Sur son blog « pro-domo », l’ami Jean-Luc Thunevin, toujours d’une grande lucidité lorsqu’il parle de Bordeaux, évoque la ritournelle qui devient presque lassante sur les compléments d’attribut liés au millésime 2016 qui va être l’objet d’articles dithyrambiques – on n’en doute pas une seconde – dans la presse du vin comme dans la presse généraliste.

On lira son billet ici : http://www.thunevinblog.com/2017/03/no-limit.html

Notre commentaire sur son point de vue :

Disons franchement que l’utilisation du mot « siècle » alors même qu’on le commence, c’est quasi une insulte pour les années à venir. On est clairement dans l’hyperbole et, effet négatif de ce type de mention, bien des amateurs vont mettre le signe = entre 2016 et Prix (qui serait justifié par cette mention « siècle »).
De la part de Bordeaux, ce serait nettement mieux de préciser les caractéristiques fondamentales du vin : sa capacité à plaire dans les jeunes années, avec un coefficient de 1 à 5; sa capacité à tenir deux ou trois décennies, là aussi avec un coefficient 1 à 5; son harmonie entre fruité, finesse, fraîcheur et équilibre ; etc…
D’une part, ce serait déjà bien plus intéressant que de nous bassiner du siècle en veux-tu, en-voilà; et surtout cela donnerait des indications plus valables pour justifier des achats à encaver.
Et comme ailleurs aussi on a du tout grand, style Bourgogne ou Rhône, va falloir qu’on joue tous au loto !

Argumentons plus avant :

Il est plus qu’évident que Bordeaux a réussi un 2016 de tout premier ordre, probablement capable, pour plus d’un cru, d’être qualitativement plus attractif que le déjà fameux 2015.

Le temps nous dira lequel de ces deux millésimes tiendra plusieurs décennies avec des évolutions nous remettant en mémoire des 61, des 83 (Margaux géant) , un 86 (comme Pape-Clément), des 2001 ou des 2005.

Les commentaires qu’on entend ici et là sont manifestement dits avec un sourire qu’on ne cache plus.

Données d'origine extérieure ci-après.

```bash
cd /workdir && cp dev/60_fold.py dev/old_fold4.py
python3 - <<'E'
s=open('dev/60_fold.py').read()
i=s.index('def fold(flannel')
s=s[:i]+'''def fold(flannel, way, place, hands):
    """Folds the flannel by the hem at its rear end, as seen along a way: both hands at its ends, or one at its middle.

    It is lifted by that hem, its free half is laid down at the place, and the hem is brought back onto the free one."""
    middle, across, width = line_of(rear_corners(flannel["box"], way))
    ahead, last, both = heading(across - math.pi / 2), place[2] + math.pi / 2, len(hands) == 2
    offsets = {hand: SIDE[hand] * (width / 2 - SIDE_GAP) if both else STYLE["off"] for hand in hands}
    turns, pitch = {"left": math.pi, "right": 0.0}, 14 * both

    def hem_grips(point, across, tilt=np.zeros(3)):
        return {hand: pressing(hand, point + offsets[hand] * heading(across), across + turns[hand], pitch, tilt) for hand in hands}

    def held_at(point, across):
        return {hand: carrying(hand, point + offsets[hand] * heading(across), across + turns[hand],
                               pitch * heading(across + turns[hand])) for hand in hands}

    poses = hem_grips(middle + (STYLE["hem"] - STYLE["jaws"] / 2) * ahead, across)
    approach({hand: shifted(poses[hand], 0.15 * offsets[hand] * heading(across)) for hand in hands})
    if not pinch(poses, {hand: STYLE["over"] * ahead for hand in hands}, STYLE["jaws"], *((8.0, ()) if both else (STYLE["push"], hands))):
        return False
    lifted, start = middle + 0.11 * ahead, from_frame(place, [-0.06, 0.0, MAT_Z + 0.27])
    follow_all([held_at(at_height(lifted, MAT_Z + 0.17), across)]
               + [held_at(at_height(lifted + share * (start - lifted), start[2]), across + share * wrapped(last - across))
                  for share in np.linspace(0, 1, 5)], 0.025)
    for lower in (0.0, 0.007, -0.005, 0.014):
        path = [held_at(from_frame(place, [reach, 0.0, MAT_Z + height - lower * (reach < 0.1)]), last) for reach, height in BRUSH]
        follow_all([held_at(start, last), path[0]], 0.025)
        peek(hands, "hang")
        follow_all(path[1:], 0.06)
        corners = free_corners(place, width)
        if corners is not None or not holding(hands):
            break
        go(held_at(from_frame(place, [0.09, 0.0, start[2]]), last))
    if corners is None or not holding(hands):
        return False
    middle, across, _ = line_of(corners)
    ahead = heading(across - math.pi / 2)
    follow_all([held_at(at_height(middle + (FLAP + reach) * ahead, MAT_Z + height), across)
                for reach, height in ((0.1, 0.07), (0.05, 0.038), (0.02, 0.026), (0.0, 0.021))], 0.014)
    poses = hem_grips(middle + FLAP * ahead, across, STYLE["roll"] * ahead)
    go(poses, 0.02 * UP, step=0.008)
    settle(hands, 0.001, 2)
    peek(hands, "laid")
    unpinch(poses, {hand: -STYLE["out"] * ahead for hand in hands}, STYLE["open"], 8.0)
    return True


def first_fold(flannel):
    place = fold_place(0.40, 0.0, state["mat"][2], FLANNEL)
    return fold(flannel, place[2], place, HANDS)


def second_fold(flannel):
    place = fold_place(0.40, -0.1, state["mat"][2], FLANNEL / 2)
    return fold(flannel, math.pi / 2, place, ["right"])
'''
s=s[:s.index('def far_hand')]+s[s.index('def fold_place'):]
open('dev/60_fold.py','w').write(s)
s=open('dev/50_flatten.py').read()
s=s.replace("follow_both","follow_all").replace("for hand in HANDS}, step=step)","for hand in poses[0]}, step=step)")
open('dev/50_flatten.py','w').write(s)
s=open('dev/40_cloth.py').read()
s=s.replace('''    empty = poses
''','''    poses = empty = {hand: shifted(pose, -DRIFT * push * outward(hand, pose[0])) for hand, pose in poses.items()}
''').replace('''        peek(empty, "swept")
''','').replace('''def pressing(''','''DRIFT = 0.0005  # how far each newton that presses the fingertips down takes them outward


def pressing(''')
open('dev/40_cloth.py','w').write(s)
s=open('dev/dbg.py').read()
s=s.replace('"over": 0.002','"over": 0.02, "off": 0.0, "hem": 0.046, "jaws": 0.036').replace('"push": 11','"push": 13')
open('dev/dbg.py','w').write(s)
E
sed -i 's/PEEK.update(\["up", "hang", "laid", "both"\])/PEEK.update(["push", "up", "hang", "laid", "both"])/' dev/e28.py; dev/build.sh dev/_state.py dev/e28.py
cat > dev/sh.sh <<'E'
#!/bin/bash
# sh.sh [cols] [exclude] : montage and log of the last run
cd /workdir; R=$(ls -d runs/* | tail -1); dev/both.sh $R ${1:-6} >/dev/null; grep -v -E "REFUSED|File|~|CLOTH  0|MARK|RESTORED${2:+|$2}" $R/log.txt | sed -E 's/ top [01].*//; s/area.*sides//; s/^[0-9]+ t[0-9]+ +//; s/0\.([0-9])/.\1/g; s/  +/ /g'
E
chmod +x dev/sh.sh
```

Et, avantage supplémentaire : il y a du volume.

Ce qui sera intéressant à analyser lors des réunions « primeur » sera la position du balancier entre « puissance bodybuildée » et « complexité d’une finesse élégante et savoureuse« . On sait que dans le premier cas, il n’est pas évident que la bouteille soit vide en fin de repas et dans le second qu’il faille discuter ferme pour rappeler le rôle essentiel d’un vin : être un compagnon de qualité pour une belle convivialité entre amis, sur des mets respectables.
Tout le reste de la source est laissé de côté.